明仙的出現,讓裴玄想到了一些事,不由得懷疑起來。
所以他決定讓人上嶺南,徹底調查一下鎮南將軍府的事。
而且,他更想知道到底是什么原因,讓他決定放棄了貴妃和三皇子。
事情處處都透著詭異。
思來想去。
還是決定將人調查一番。
對了,在他手上的赫連城和秦王這兩個人,在刺殺的途中并沒有死去。
所以他也要利用一番,而且三皇子這人心狠手辣到,能將自己的母親人頭割下,可見是個心狠手辣的主。
裝瘋賣傻若是就能逃脫追責,那還要律法有何用?
既然裝瘋賣傻,那么就永遠的傻下去吧。
西戎人那邊也不能放過。
早晚要清算一下他們所犯下的惡。
而且他覺得事情沒有這么簡單。
他覺得搞垮明家,并非嶺南這一條路,三王子也是一個很不錯的突破口。
忽然想起來,席云知一直很重視那個叫白軟軟的女孩子。
既然如此,那么就先把她弄回來再說。
次日清晨,
席云知在睡夢中被裴玄拉了起來。
她喃喃著:“我好困啊,讓我再睡一會兒吧。
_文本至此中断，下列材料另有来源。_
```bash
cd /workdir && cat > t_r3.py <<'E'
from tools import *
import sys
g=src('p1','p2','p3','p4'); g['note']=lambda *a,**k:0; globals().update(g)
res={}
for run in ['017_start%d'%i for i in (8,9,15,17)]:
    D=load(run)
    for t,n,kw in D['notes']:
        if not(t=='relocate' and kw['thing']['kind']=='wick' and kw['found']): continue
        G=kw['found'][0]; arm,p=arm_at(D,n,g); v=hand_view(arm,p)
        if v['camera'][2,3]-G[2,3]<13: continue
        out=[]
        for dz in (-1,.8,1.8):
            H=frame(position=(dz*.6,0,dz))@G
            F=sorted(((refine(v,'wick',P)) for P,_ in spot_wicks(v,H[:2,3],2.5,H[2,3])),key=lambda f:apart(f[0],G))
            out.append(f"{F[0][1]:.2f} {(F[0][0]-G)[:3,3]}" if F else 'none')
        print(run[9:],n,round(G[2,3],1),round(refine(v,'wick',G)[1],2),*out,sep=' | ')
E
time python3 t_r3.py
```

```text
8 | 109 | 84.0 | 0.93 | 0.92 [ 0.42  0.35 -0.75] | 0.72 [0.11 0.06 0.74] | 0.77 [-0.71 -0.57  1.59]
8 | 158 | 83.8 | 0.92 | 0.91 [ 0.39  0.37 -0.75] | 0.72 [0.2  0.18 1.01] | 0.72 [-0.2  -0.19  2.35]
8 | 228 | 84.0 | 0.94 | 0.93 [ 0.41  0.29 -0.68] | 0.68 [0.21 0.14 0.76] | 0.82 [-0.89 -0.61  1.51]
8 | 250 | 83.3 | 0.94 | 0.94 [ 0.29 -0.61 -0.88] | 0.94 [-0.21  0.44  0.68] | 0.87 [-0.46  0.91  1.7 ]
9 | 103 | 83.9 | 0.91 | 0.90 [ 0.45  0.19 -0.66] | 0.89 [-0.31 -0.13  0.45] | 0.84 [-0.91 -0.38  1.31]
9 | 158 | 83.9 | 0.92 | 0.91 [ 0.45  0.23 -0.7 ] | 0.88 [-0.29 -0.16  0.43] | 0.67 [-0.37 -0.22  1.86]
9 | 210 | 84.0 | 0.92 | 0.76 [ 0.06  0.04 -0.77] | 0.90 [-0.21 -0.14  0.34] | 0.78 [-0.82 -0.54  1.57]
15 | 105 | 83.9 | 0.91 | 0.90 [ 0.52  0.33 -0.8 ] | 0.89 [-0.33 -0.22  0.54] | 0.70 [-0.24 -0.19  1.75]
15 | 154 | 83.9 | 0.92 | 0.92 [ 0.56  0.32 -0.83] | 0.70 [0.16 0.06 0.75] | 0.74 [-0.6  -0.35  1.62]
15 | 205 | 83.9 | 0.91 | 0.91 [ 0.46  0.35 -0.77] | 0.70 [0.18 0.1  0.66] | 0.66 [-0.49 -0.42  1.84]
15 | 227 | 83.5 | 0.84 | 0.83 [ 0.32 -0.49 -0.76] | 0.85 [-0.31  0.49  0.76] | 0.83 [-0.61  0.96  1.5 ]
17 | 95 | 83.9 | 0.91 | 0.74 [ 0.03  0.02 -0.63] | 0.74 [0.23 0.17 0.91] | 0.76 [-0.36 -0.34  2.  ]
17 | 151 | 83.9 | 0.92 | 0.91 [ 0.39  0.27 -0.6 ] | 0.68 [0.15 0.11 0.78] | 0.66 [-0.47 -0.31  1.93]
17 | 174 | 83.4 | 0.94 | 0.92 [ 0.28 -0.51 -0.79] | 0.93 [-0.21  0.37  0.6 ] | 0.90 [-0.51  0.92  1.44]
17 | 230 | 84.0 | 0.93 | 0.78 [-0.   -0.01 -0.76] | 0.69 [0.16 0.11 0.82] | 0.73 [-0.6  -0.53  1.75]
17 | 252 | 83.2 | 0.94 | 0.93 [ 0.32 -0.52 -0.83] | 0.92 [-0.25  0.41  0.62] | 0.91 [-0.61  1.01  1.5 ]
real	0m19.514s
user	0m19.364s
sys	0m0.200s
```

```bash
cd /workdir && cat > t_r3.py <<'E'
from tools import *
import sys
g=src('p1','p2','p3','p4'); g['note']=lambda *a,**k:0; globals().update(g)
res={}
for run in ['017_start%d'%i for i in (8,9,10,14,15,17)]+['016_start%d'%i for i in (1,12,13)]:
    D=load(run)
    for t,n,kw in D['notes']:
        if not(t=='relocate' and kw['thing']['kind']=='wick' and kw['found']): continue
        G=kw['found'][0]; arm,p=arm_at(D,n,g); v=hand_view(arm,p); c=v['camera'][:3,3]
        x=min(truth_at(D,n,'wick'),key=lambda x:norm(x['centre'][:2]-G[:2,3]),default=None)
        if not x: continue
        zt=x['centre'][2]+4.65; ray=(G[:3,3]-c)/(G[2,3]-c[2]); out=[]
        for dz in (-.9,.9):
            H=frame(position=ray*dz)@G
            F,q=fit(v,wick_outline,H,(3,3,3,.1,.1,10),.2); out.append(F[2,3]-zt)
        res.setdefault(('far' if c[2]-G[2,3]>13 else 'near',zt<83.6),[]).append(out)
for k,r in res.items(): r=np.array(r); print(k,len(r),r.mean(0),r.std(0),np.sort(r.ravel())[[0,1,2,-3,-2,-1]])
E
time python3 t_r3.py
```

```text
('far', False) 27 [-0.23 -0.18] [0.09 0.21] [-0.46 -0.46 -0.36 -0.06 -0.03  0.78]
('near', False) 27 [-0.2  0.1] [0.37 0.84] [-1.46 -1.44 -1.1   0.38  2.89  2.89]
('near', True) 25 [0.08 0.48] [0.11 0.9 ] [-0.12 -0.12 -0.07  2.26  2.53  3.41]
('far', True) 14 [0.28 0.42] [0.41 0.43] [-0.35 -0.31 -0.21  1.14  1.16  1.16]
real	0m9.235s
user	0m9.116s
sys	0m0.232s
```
”
裴玄發出陣陣的悶笑。
“不要再睡了,再睡上朝就要遲到了。”
席云知覺得自己好累啊,很久沒有沾到床睡覺了,這一睡就是昏天暗地。
她閉著眼睛被裴玄拉了起來。
裴玄先絞絲手帕為她洗臉凈面。
然后又用薄荷水,讓她含了一口,漱口。
接著就是裴玄開始為她更衣。
雪白的里衣一件件被他脫下,然后又穿上嶄新的官服。
直到她被暈暈乎乎的帶到梳妝臺前,裴玄親手為她束發的時候,才悠悠轉醒,腦中慢慢清明起來。
第一次有人主動給她束發,有些羞澀。
這旖旎的氣氛沒有持續多久。
終于在裴玄第十次束發失敗的時候,冬青實在看不下去了。
三兩步走上前,將裴玄擠開。
“王爺,這等粗活兒還是交給奴婢吧。”
“若是再不束好,王妃上朝就真的遲到了。”
冬青手上動作很快,三兩下就將長發束好。
在一旁的裴玄有些尷尬,摸了摸鼻子。
平時為自己束發時很簡單,但沒想到為席云知束發的時候,這頭發怎么都不聽話。
“那個……我會努力練習的。”
席云知只覺得自己的臉頰滾燙。
好像每個根被觸碰過的頭發絲都是滾燙的。
恨不得羞澀的全都要蜷縮在一起。
除了冬青以外,裴玄是第一個對自己這么親近的人。
剛剛他親自為她潔面漱口。
最重要的是身上的這身衣袍,也都是他親手為自己穿上的。
身上是赤紅的官袍,是昨夜宮里連夜派人送來的。
只不過這個樣式從來沒有見過。
她有些不好意思的,擺弄著衣衫。
岔開話題道:“這官服看起來好奇怪,從來沒有見過的樣子,你知道嗎?這是怎么回事?”
裴玄仔細的觀察,這身官服上面描繪的圖樣。
“這是鈿釵禮衣,沿用了前朝的女官官服樣式,又結合了你一品王妃的品級,以此進行了改造。”
再看宮中送來的九根發簪,代表了她是王妃品級的地位。
很顯然,皇上并沒有把席云知當成官員。
卻又讓她履行了官員的職責和義務。
色彩又沿用了大紅色,與朝中二品大員的顏色又相同。